There are producers who are supplying ethically produced, anti-biotic free, kosher turkey, allowing us to choose conscience over convenience; and there are also delicious local winter squash and yummy alternatives to birds. Since being a member of our CSA (Community Supported Agriculture) and enjoying the delicious fresh weekly offerings from Red Wagon Organic Farms, I have found it so special to express my Thanksgiving for the earth, the bounty and the wonderful farmers who have grown this food.
May we all be blessed with the appreciation of our abundant gifts and the wisdom of our choices as consumers! May every meal be a sacred act of Thanksgiving!
Postscript – Information on Organic, Ethical, Kosher Meat
Soon, there may well be a supply of locally raised organic chickens, ritually slaughtered here in Boulder by the group who recently learned this. This would be a small scale operation, but an important service for our community. There are three companies that I know of currently that provide good quality, ethical Kosher meat, one in Colorado and two on the East Coast.
EcoGlatt Inc., based here Colorado, so local and I have met some of the animals as well as the farmers!
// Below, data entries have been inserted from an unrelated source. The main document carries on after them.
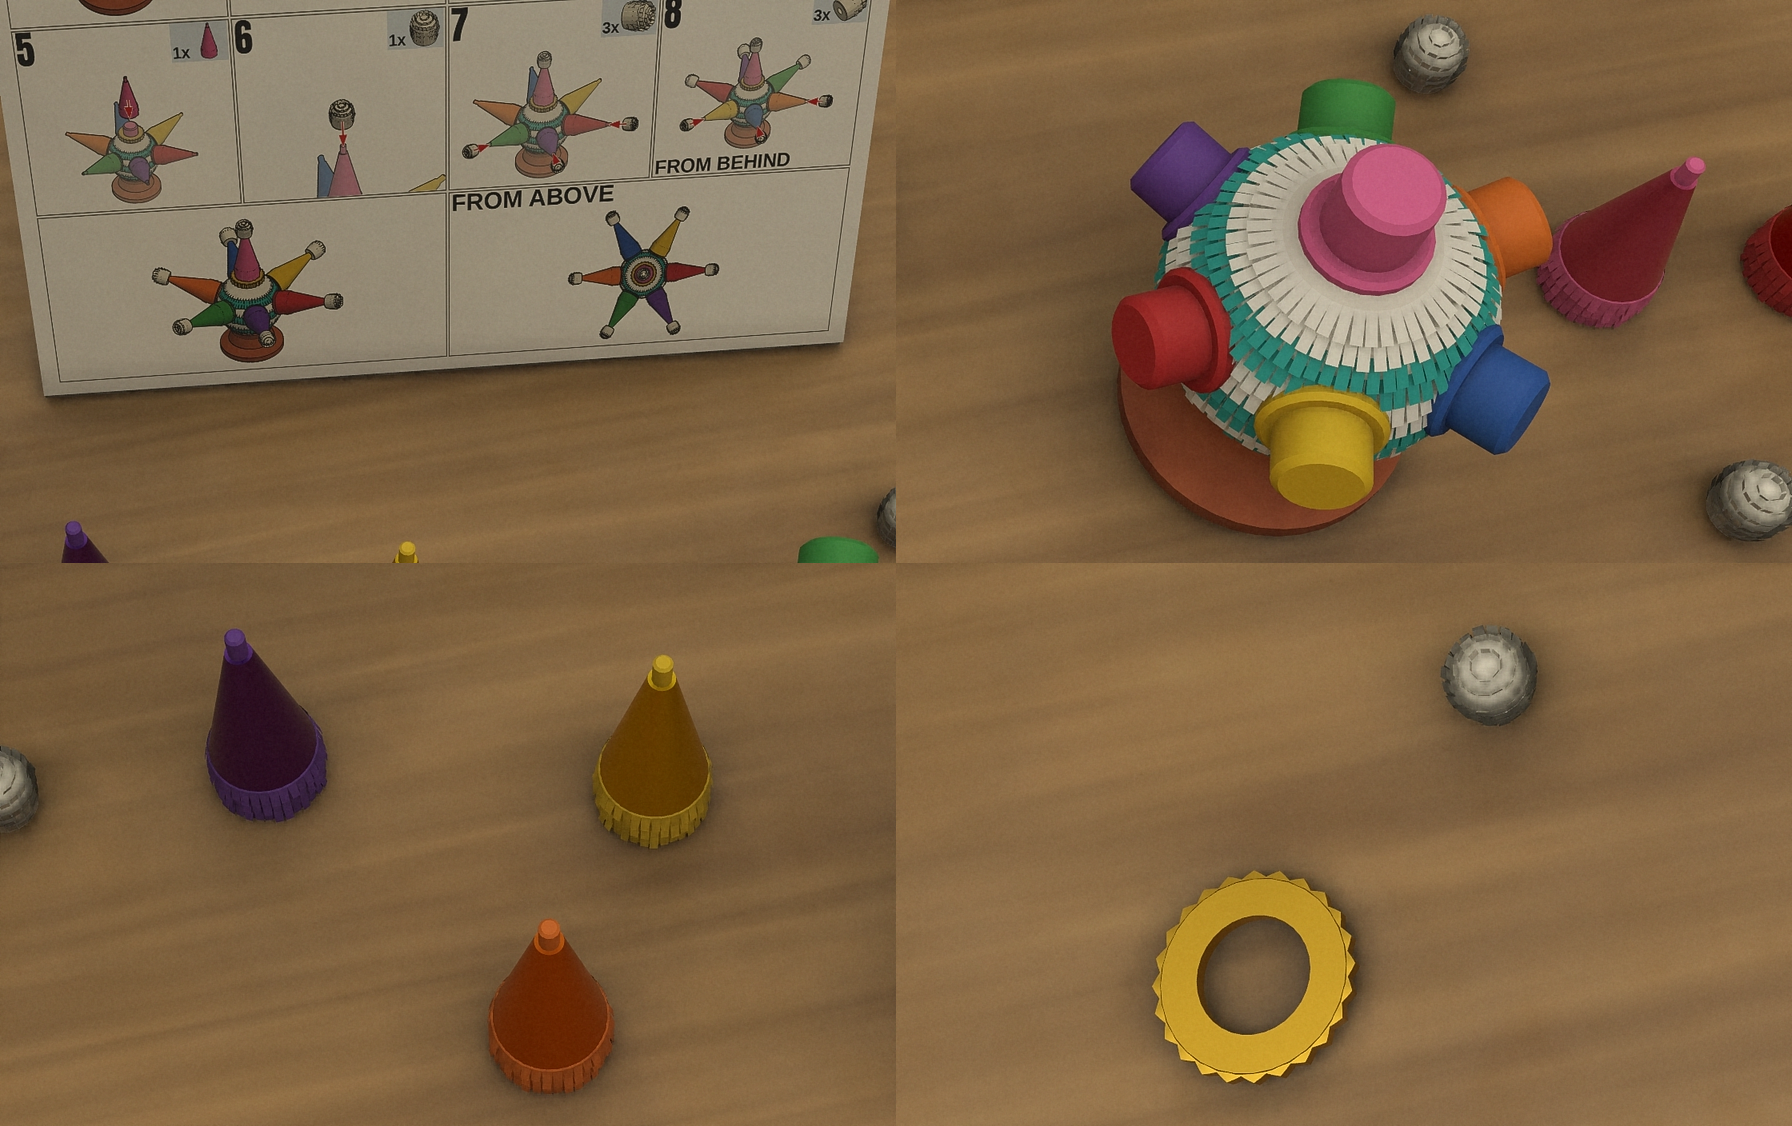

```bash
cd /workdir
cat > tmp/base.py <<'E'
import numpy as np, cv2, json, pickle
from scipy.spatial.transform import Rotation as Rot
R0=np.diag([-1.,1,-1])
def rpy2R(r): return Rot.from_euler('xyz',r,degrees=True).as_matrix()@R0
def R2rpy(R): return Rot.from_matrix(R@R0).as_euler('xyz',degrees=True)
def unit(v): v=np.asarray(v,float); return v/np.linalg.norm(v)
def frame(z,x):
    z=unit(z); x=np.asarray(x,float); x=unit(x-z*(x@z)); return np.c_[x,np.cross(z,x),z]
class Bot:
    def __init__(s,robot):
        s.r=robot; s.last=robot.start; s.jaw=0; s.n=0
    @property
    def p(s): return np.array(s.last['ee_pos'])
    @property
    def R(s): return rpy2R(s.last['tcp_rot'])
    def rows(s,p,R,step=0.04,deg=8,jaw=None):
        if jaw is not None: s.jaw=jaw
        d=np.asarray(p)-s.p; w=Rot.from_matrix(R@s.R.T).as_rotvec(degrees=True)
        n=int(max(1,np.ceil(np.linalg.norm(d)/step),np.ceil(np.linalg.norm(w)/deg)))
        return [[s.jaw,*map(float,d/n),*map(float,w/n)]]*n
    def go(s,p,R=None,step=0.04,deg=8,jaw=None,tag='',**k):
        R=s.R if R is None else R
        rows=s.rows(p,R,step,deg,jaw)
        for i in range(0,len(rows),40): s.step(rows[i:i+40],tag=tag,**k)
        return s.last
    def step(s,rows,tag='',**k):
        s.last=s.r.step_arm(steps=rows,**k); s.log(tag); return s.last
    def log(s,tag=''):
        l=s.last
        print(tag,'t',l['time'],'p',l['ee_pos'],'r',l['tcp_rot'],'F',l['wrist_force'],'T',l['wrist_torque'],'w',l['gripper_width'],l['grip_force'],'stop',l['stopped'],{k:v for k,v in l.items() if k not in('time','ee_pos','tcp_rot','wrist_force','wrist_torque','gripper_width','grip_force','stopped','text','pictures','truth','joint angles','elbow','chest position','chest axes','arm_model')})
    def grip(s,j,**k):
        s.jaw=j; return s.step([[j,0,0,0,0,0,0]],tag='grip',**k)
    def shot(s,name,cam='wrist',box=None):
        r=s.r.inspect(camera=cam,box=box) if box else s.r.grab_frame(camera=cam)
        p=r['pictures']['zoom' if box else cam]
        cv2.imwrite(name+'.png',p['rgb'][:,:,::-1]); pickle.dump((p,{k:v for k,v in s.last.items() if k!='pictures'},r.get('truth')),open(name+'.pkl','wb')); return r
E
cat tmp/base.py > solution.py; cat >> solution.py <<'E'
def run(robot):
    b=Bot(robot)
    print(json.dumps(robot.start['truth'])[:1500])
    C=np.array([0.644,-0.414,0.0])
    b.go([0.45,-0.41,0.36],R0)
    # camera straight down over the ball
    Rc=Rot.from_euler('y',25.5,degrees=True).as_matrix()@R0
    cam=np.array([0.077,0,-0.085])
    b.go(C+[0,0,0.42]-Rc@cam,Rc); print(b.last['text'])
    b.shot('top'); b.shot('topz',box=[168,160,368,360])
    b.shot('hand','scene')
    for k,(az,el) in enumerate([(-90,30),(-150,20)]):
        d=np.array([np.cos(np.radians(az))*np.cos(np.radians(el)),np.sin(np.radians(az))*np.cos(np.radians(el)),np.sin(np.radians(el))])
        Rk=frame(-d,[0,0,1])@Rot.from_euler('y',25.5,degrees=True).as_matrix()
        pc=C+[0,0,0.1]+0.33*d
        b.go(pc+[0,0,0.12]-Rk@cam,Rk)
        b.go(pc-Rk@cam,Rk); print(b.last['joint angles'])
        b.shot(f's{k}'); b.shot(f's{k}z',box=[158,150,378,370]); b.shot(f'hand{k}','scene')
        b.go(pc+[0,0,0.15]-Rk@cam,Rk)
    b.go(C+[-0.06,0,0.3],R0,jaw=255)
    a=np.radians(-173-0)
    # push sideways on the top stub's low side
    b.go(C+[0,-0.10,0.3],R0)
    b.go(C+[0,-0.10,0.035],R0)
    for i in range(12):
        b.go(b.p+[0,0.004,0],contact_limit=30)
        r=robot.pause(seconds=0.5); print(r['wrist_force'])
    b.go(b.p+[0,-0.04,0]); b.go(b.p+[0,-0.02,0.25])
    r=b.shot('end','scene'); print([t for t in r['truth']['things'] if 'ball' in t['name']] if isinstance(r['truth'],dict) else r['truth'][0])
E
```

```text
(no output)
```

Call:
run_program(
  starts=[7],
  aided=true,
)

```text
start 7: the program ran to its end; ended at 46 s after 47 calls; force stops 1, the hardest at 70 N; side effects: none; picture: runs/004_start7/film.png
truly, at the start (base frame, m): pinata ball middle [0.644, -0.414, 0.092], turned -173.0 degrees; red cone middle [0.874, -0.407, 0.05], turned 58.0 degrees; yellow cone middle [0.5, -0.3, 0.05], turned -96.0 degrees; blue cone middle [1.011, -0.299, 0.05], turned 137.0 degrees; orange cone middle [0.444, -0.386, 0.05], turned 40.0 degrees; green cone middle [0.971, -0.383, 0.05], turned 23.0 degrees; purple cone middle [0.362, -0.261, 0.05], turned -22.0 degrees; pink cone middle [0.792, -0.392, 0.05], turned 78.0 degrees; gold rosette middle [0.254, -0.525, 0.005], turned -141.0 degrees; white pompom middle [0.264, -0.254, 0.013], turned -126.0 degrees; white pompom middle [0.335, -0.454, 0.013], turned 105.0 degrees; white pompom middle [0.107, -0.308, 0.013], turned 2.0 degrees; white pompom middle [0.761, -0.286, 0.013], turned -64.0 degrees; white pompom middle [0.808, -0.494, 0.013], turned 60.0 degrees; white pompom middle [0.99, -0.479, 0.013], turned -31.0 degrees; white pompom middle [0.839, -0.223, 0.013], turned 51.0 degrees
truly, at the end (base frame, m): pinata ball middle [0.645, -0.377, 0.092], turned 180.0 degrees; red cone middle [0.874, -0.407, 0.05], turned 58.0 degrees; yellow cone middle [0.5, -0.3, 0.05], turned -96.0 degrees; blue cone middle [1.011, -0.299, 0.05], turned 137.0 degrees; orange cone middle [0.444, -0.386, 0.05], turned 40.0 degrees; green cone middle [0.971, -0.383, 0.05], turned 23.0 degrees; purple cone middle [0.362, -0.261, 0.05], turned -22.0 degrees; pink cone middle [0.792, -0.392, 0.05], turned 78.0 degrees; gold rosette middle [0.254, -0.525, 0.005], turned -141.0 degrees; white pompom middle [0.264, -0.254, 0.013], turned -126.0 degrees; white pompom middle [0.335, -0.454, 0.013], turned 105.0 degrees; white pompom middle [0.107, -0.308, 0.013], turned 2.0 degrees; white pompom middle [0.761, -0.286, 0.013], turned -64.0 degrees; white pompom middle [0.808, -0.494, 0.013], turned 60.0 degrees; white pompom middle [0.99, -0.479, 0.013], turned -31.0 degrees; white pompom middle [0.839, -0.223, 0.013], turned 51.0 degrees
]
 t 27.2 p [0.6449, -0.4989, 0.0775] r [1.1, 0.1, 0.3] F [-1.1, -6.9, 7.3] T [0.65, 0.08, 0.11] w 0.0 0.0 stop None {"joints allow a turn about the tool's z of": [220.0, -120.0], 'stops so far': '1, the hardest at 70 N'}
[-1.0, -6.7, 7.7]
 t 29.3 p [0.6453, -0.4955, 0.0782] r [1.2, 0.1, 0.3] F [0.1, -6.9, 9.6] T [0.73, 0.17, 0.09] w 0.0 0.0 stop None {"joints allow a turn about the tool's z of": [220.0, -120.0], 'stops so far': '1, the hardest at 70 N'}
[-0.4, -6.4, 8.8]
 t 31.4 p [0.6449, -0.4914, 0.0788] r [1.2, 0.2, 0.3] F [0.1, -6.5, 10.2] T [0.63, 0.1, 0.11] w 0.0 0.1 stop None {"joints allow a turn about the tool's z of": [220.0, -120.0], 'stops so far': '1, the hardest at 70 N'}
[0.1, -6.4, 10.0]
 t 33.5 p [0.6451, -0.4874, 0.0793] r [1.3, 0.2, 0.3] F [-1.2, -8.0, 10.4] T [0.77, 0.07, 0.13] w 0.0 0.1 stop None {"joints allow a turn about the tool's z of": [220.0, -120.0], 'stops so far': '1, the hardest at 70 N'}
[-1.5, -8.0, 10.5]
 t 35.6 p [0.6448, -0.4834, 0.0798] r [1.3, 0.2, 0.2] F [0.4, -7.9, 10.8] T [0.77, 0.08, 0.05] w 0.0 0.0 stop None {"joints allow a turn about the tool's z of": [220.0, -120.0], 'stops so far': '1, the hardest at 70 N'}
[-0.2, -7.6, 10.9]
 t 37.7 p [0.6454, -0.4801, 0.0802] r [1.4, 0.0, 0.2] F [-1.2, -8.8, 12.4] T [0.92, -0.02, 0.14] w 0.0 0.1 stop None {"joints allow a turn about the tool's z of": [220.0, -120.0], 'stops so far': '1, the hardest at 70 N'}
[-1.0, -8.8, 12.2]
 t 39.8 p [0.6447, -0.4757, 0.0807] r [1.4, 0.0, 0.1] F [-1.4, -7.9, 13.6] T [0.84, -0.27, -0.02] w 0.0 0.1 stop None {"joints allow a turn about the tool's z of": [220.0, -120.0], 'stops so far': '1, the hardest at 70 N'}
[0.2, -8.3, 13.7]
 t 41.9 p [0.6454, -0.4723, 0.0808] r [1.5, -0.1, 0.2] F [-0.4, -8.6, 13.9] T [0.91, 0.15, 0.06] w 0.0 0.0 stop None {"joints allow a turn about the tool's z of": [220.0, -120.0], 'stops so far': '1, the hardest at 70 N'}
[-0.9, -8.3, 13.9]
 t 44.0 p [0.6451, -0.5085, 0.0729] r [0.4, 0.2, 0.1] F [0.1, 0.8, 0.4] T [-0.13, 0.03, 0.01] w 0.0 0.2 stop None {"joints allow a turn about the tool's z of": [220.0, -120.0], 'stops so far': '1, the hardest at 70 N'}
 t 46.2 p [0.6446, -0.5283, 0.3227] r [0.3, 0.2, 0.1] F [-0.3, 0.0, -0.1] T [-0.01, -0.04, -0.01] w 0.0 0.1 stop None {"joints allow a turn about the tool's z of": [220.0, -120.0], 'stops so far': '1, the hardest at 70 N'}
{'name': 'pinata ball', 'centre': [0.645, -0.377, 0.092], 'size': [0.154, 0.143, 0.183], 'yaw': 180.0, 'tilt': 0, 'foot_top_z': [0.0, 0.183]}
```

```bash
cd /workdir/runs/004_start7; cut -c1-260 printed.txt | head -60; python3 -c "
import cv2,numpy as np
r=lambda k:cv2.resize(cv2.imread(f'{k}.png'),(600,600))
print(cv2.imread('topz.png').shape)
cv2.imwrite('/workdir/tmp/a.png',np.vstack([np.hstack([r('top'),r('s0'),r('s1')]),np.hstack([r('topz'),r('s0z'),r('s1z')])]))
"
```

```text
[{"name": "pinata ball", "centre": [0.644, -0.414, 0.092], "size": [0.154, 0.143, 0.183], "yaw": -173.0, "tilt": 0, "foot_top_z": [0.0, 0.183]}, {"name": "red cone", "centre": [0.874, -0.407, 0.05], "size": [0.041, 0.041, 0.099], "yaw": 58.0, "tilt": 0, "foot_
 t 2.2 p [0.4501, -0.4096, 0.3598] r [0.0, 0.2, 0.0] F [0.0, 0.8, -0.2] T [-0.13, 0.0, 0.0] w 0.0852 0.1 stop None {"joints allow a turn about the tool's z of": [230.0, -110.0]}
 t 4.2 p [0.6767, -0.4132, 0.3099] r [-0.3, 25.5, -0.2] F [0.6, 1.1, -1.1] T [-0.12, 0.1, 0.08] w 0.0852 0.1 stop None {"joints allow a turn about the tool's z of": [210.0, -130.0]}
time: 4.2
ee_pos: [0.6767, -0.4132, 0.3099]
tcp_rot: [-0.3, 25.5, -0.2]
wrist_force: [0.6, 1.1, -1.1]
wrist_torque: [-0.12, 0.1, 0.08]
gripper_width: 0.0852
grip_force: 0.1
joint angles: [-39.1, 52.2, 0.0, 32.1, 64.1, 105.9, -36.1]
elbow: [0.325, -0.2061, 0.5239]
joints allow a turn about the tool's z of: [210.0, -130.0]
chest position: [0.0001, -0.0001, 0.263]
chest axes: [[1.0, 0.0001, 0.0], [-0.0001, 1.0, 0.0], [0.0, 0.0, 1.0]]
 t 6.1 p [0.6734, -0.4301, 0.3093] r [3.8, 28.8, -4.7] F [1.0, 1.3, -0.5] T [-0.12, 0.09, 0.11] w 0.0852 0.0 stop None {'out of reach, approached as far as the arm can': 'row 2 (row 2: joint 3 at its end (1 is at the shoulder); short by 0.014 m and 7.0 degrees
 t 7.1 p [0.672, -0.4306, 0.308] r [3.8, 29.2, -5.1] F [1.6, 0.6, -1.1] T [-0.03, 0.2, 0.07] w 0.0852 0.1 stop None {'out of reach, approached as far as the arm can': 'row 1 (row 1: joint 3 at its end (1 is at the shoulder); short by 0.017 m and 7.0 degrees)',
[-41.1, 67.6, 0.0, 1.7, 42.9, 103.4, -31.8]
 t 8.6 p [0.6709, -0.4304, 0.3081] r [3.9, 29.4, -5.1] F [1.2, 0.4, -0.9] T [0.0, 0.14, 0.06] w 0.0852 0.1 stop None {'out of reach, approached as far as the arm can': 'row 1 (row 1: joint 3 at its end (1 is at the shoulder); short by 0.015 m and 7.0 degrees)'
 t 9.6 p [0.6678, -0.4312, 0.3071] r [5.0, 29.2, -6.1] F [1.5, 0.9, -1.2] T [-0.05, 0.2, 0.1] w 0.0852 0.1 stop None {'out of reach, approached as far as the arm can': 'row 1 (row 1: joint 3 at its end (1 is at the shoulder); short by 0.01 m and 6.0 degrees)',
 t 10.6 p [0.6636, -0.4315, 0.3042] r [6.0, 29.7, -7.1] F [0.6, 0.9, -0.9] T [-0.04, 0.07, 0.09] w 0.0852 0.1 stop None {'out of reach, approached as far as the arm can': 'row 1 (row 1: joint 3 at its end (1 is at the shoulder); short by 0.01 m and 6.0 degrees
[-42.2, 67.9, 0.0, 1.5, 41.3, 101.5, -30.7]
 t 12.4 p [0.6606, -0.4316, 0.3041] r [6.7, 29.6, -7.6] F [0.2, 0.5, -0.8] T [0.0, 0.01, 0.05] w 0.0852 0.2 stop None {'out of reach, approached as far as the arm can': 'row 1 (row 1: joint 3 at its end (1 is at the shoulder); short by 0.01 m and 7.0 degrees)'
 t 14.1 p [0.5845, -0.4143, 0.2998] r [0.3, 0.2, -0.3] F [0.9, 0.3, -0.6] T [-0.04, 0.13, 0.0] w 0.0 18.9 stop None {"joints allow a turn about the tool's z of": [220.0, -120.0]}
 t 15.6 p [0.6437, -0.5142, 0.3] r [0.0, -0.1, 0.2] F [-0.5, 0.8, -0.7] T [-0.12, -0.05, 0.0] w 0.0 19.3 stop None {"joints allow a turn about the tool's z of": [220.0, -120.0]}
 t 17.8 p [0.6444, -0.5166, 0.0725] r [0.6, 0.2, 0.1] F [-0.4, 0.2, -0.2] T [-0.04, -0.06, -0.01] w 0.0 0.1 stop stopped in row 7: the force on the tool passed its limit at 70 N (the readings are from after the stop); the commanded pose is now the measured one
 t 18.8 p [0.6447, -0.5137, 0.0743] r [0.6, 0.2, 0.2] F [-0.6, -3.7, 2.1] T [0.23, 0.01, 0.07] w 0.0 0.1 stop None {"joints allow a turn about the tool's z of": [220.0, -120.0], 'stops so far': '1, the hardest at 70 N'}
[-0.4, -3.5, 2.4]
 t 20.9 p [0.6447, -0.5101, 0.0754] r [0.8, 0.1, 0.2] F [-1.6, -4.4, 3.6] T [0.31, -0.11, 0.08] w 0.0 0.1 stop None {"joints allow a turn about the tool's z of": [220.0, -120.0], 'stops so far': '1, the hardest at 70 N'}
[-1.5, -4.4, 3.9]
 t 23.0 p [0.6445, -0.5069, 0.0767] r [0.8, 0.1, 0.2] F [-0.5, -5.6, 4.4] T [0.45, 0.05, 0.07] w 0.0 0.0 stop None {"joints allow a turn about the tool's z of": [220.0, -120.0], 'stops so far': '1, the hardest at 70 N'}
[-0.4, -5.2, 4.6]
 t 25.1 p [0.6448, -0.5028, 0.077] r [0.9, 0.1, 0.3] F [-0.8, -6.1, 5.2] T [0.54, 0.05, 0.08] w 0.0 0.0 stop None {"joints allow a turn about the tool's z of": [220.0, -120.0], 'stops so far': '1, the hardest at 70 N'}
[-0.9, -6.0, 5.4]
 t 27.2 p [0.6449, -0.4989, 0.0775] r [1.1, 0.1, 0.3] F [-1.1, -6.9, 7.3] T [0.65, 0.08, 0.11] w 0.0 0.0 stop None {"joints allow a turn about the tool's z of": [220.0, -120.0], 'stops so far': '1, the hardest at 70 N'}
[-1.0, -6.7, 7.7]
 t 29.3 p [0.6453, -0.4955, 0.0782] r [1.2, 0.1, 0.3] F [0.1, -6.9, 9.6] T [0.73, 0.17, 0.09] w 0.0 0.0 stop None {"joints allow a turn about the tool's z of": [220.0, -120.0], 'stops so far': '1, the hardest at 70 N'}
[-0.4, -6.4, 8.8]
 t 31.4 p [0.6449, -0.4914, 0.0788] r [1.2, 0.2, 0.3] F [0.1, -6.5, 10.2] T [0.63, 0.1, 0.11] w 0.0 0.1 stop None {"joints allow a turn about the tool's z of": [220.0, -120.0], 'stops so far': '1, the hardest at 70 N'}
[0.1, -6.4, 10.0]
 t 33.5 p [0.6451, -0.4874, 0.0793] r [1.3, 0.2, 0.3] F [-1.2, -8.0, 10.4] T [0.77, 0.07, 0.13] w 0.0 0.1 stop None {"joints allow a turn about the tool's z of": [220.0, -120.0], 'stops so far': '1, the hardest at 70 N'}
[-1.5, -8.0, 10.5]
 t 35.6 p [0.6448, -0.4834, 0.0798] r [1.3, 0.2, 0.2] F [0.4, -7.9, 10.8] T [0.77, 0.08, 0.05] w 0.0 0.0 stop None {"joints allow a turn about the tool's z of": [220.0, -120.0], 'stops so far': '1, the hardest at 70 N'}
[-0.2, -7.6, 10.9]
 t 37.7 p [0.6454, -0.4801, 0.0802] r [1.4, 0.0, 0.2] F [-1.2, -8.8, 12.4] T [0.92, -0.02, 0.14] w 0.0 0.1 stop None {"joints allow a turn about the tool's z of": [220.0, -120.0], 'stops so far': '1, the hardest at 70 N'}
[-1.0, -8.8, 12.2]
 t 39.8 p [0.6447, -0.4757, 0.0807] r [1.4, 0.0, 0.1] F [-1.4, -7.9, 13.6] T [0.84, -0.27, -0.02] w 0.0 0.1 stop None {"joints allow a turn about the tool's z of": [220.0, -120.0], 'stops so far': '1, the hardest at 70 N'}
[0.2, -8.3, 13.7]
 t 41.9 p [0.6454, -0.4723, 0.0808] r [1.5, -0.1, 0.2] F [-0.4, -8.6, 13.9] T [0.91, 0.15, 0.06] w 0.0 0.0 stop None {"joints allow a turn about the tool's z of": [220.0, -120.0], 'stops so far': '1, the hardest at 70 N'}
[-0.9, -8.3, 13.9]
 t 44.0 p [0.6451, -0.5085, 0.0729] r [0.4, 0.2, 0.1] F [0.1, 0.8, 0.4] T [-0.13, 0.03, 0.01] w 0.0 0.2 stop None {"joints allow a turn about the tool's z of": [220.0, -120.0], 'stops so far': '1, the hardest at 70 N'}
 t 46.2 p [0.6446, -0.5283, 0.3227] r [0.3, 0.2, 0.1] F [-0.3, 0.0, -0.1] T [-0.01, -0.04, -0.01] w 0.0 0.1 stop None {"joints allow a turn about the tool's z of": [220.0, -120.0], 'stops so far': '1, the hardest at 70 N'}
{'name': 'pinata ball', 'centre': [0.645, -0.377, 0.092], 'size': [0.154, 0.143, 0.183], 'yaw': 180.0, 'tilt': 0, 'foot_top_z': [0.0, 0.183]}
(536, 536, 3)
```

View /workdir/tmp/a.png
Grow and Behold, OU certified, based on the east coast, but with buying clubs nationally. I know the owners of this company well through my work with Hazon.
Kol Foods, OU or Star K certified and also on the east coast, but available nationwide too. Worth noting that some of their less expensive meat comes from South America, which is grass fed and grass finished and well raised, but the local practices of slaughter are problematic.
Marc has served as the rabbi of Congregation Bonai Shalom in Boulder, Colorado since 2004. He has always loved food, perhaps a little too much, and in recent years has thought more deeply about where this food comes from, how it is produced, and how all of that fits with deep Jewish obligations and values. Marc has ridden twice in the Hazon-Arava Institute Israel ride in 2008 and 2010. Most recently, Marc was a co-chair of the 2010 and 2011 Hazon Food Conferences.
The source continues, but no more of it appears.